ICMS – Diferimento – Operações com garrafas de vidro.
ICMS – Diferimento – Operações com garrafas de vidro.
I. O diferimento do imposto previsto no artigo 394-B do RICMS/2000 é aplicado somente nas sucessivas saídas internas de garrafas de vidro com valor comercial destinadas ao envasamento de bebidas.

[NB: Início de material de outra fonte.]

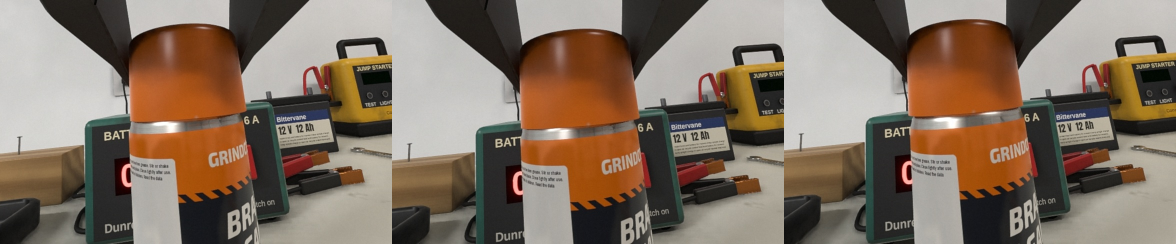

II. As operações de aquisição de garrafas de vidro destinadas ao envasamento de óleos de linhaça, chia e gergelim ou vinagre balsâmico não estão amparadas pelo diferimento previsto no artigo 394-B do RICMS/2000.
Relato
1. A Consulente que tem como atividade principal o comércio atacadista de embalagens (CNAE 46.86-9-02), e como atividade secundária, a fabricação de especiarias, molhos, temperos e condimentos (CNAE 10.95-3-00), relata que produz e envaza, em garrafas de vidro de 250 ml, óleo de linhaça, de chia, de gergelim e vinagre balsâmico.
2. Cita o artigo 394-B do RICMS/2000, que trata do diferimento do lançamento do imposto incidente nas sucessivas saídas internas de garrafas de vidro com valor comercial, com previsão de encerramento, dentre outras hipóteses, na entrada em estabelecimento fabricante de bebidas.
3. Declara que não é fabricante de bebidas e alega que o diferimento do imposto não se aplica nas remessas desses vasilhames para seu estabelecimento, devendo o fornecedor tributar normalmente o ICMS dessa operação.
4. Questiona, se seu entendimento está correto.
Interpretação
5. Preliminarmente adota-se como premissa que a Consulente adquire garrafas de vidro destinadas ao envasamento de sua produção de óleo de linhaça, de chia, de gergelim e vinagre balsâmico, e que estas garrafas não são utilizadas para o envase de bebidas.
6. Observe-se, o artigo 394-B do RICMS/2000 estabelece que o lançamento do ICMS incidente nas sucessivas saídas internas de garrafas de vidro com valor comercial fica diferido para o momento em que ocorrer sua saída para outro Estado, sua saída para o exterior, ou ainda sua entrada em estabelecimento fabricante de bebidas.
7. Logo, na aquisição de garrafas de vidro destinadas ao envasamento de óleo de linhaça, de chia, de gergelim e vinagre balsâmico, não se aplica o diferimento previsto no artigo 394-B do RICMS/2000. Em outras palavras, a entrada de garras de vidro no estabelecimento da Consulente, destinadas ao envase de óleo de linhaça, de chia, de gergelim e vinagre balsâmico não se enquadra nas hipóteses de diferimento do ICMS previstas no artigo 394-B do RICMS/2000.
8. Dessa forma, nas operações de aquisição das garrafas de vidro em análise, pela Consulente, não podem ser aplicadas as disposições contidas no artigo 394-B do RICMS/2000, tendo em vista que não são destinadas ao envasamento de bebidas.
9. Observe-se, ainda, que, na hipótese de a Consulente adquirir garrafas de vidro destinadas ao envase de bebidas em seu estabelecimento, por figurar nesta situação como estabelecimento fabricante de bebidas, o diferimento deverá ser aplicado por seus fornecedores, e a Consulente deverá recolher, como responsável, o imposto devido pelas operações antecedentes na entrada de seu estabelecimento, conforme dispõe o inciso III e o parágrafo único do artigo 394-B do RICMS/2000.
10. Já na eventual situação de revenda de garrafas de vidro pela Consulente a fabricantes de bebidas paulistas, por se tratar igualmente de uma saída interna de garrafas de vidro com valor comercial destinadas ao envasamento de bebidas, aplica-se também na aquisição destas garrafas e nas saídas realizadas pela Consulente o diferimento previsto no artigo 394-B do RICMS/2000.
10.1. Nesse caso, o estabelecimento fabricante de bebidas, por sua vez, deverá recolher, como responsável, o imposto devido pelas operações antecedentes na entrada de seu estabelecimento, conforme dispõe o inciso III e o parágrafo único do artigo 394-B do RICMS/2000.
A Resposta à Consulta Tributária aproveita ao consulente nos termos da legislação vigente. Deve-se atentar para eventuais alterações da legislação tributária.